Book Review: Ninth House by Leigh Bardugo

Galaxy “Alex” Stern is the most unlikely member of Yale’s freshman class. Raised in the Los Angeles hinterlands by a hippie mom, Alex dropped out of school early and into a world of shady drug dealer boyfriends, dead-end jobs, and much, much worse. By age twenty, in fact, she is the sole survivor of a horrific, unsolved multiple homicide. Some might say she’s thrown her life away. But at her hospital bed, Alex is offered a second chance: to attend one of the world’s most elite universities on a full ride. What’s the catch, and why her?

Still searching for answers to this herself, Alex arrives in New Haven tasked by her mysterious benefactors with monitoring the activities of Yale’s secret societies. These eight windowless “tombs” are well-known to be haunts of the future rich and powerful, from high-ranking politicos to Wall Street and Hollywood’s biggest players. But their occult activities are revealed to be more sinister and more extraordinary than any paranoid imagination might conceive.

If she’d been a social butterfly, they would have said she liked to drink away her pain. If she’d been a straight-A student, they would have said she’d been eaten alive by her perfectionism. There were always excuses for why girls died.

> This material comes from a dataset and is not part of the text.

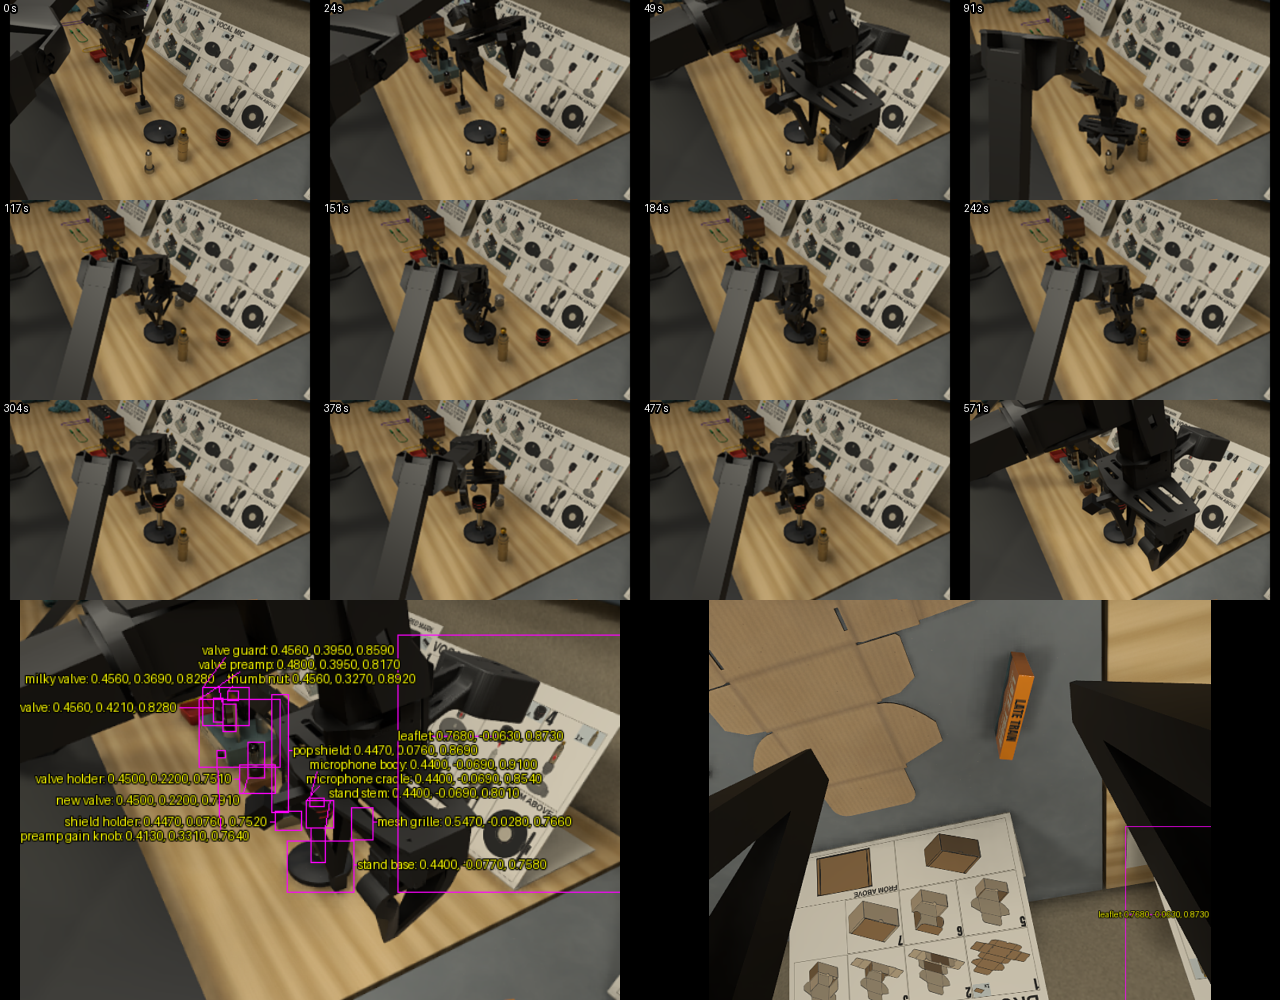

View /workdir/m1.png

Before starting Ninth House I wasn’t sure how much magic to expect from the novel. I knew that it mentioned secret societies and occult activities but I wasn’t entirely sure where these would go; whether the magic would be something that you could see or ritualistic; whether the main character would believe in such things or not. So to pick up this book and receive a world where there were many different societies, each specializing in different types of magic, and where ghosts walked the earth was a rather pleasant surprise. The magical and mystical worked superbly within the pages of Ninth House and I absolutely adored the world that Leigh Bardugo created. Academia blended with the supernatural so seamlessly that it felt like a world that truly could exist. The writing was brilliant too although I will admit that at the start of the novel there were quite a lot of references that I couldn’t place and as a result it did take me a little while to get into the flow of the story. Once I was hooked it was hard to put this book down though.

The characters in this book were wonderfully well thought out and developed. Alex was a bit hard to relate to at times, perhaps due to how she hid her true self away, but I definitely felt for her given everything that she’d endured over the years. I loved the way that she wanted to stand up for ‘girls like her’. All of her past – everything that made her the person that she is today – was just terrifically well thought out and detailed too. My favourite character was definitely Darlington; somehow over the course of the novel I came to love his character so much. And with time I came to enjoy Dawes character too, along with several other surprising individuals. The villains from this book deserve a mention too because they were just superb. Like the other characters they were well written with fleshed out motivations and, when shared, interesting back stories.

The story itself was incredibly well plotted and thought out. Everything came together in a way that I wouldn’t have seen coming and kept me guessing from page one. As stated above once I was hooked it was hard to put this book down and that’s so true – once the story got going this book was utterly compelling. The plot, the characters, the magic… everything just came together so wonderfully. I loved learning about Lethe and the other houses; I love reading snippets of their history too. This book is incredibly dark at times though too so please bare that in mind and, if you have any triggers, I’d definitely recommend checking out the trigger warnings.

Altogether I thoroughly enjoyed reading Ninth House and found myself glued to its pages, wanting to unravel exactly what was going on. After the ending I definitely can’t wait for book two to come out, I have a feeling that with it’s possible setting it’ll be even more addictive than the first book in the series. So yes I recommend this book if you’re looking for a dark, atmospheric mystery with a surprisingly varied cast of characters.

Check out Ninth House on Goodreads here.

I’m aware that some people may find these warnings potentially spoiling so click the link below if you want to know them in advance. Also sorry if I missed any; I have tried to at least include the ones that majorly stood out to me.

Trigger Warnings:Sexual Assault, Rape (including of a minor), Drug Use, Overdoses, Consumption Of Bodily Fluids, Death, Murder, Drowning & Extreme Violence/Gore.

I strive to keep my reviews completely spoiler free but if anyone wants to discuss anything about the book in more detail (or just give me an excuse to gush about it) then feel free to contact me in the comment section below.


8 thoughts on “Book Review: Ninth House by Leigh Bardugo

    1. Thank you (: I saw some fairly mixed reviews but held off on reading any until I had a chance to read the book as I wanted to go into it knowing as little as possible. I was worried by the mixed ratings though and can understand them given some of the dark content and at the start it did take me a little while to get into but the story was so compelling once I was hooked (:

      Liked by 1 person

  1. This is going to be one of my reads soon, and I’m so glad to hear see such a positive review. I too have been seeing some fairly mixed opinions so I’ll be going in with my expectations tempered, but I think I’ll probably enjoy this based on some of things here!